According to the Swedish newspaper Dagens Nyheter, he had travelled to Britain and Jordan in the runup to Saturday's attack, in which he was the only victim.
On an Islamic dating site, Muslima.com, where he was seeking a second wife, Abdaly, 29, listed Luton as his address, and said he met his first wife in Bedfordshire.

However, his car was registered in Sweden, and the motives declared in emails sent to a Swedish news agency and the security police, addressed local issues. The emails refer to a Swedish cartoonist, Lars Vilks, whose 2007 drawing of the Prophet Muhammad as a dog infuriated Muslims around the world, and to Sweden's 500 soldiers in Afghanistan. "Now your children, daughters and sisters shall die like our brothers and sisters and children are dying," the email warned.

The car bomb caught fire but did not explode and caused minimal damage in a busy Stockholm shopping street. Only one of several bombs Abdaly had strapped to his body blew up, killing him but nobody else.

British security and intelligence sources suggested Abdaly was one of an increasing number of individuals influenced by al-Qaida extremist ideology who have spent time in the UK.

The fascist movement Hope Not Hate launched a petition to ban Jones as "a preacher of hate". Nick Lowles, editor of Searchlight magazine, and the campaign's co-ordinator, said: "[His] presence in Luton will be incendiary and highly dangerous. He will attract and encourage thousands of English Defence League supporters to take to the streets of Luton.

"Like the EDL, Pastor Jones indiscriminately targets all Muslims and their actions can only lead to increased tensions and racism in our communities....
Pastor Jones, a preacher of hate, must be stopped from entering the UK."

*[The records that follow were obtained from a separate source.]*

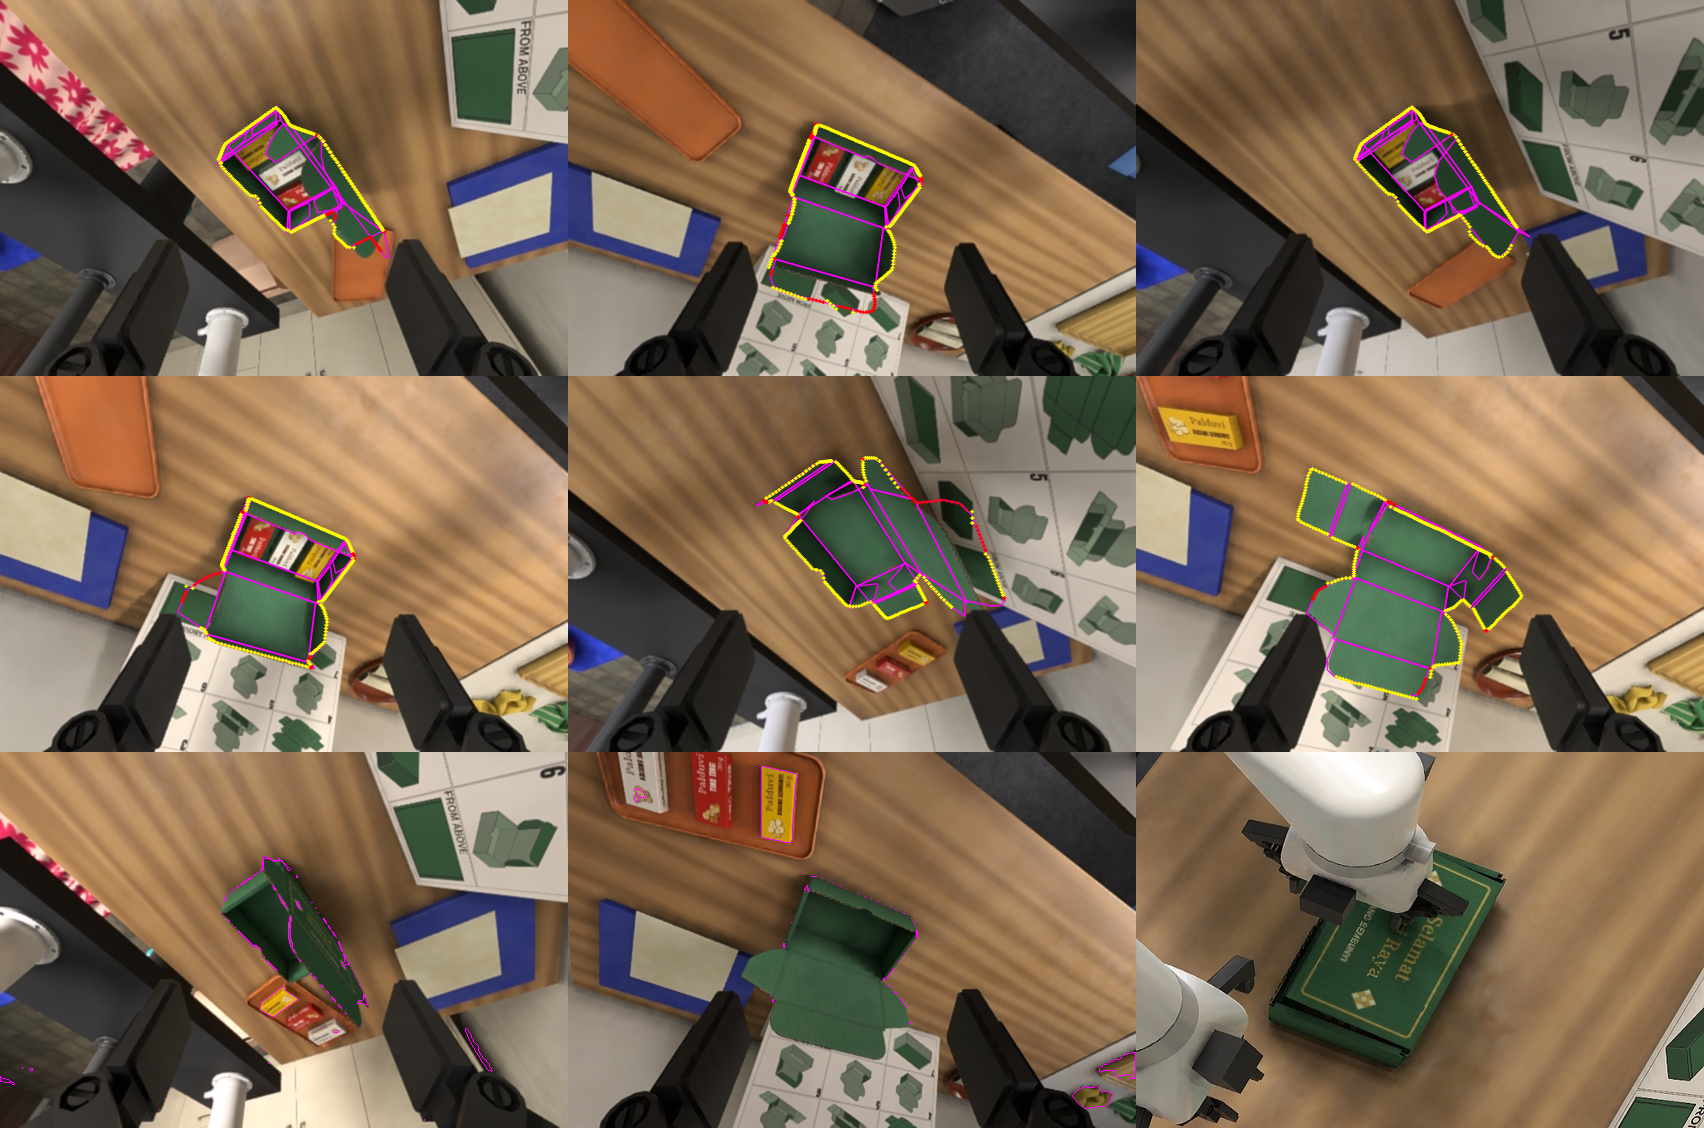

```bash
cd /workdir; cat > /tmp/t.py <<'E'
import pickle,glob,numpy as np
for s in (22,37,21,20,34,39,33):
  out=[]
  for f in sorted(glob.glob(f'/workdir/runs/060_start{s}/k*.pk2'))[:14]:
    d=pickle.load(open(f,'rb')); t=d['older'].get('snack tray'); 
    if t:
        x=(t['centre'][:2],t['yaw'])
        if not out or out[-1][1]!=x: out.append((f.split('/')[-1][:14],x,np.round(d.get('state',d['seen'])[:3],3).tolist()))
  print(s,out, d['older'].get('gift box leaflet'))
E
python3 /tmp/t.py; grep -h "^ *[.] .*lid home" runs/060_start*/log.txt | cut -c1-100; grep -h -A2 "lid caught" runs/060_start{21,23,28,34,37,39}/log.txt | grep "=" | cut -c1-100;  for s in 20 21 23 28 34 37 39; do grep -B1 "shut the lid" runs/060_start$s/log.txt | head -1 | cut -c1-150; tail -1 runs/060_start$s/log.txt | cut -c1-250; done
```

Yet the fascist organisation has said nothing regarding the thousands of potential islamic terrorists that pass freely across the borders of Europe training and recruiting potential suiced bombers. Nor have they expressed any concern about islamic terrorists who 'targets all non Muslims and their actions can only lead to increased tensions and racism in our communities...'

If anything it is Nick Lowles of Searchlight and Hope not Hate that pose the threat to national security and should be closely monitored.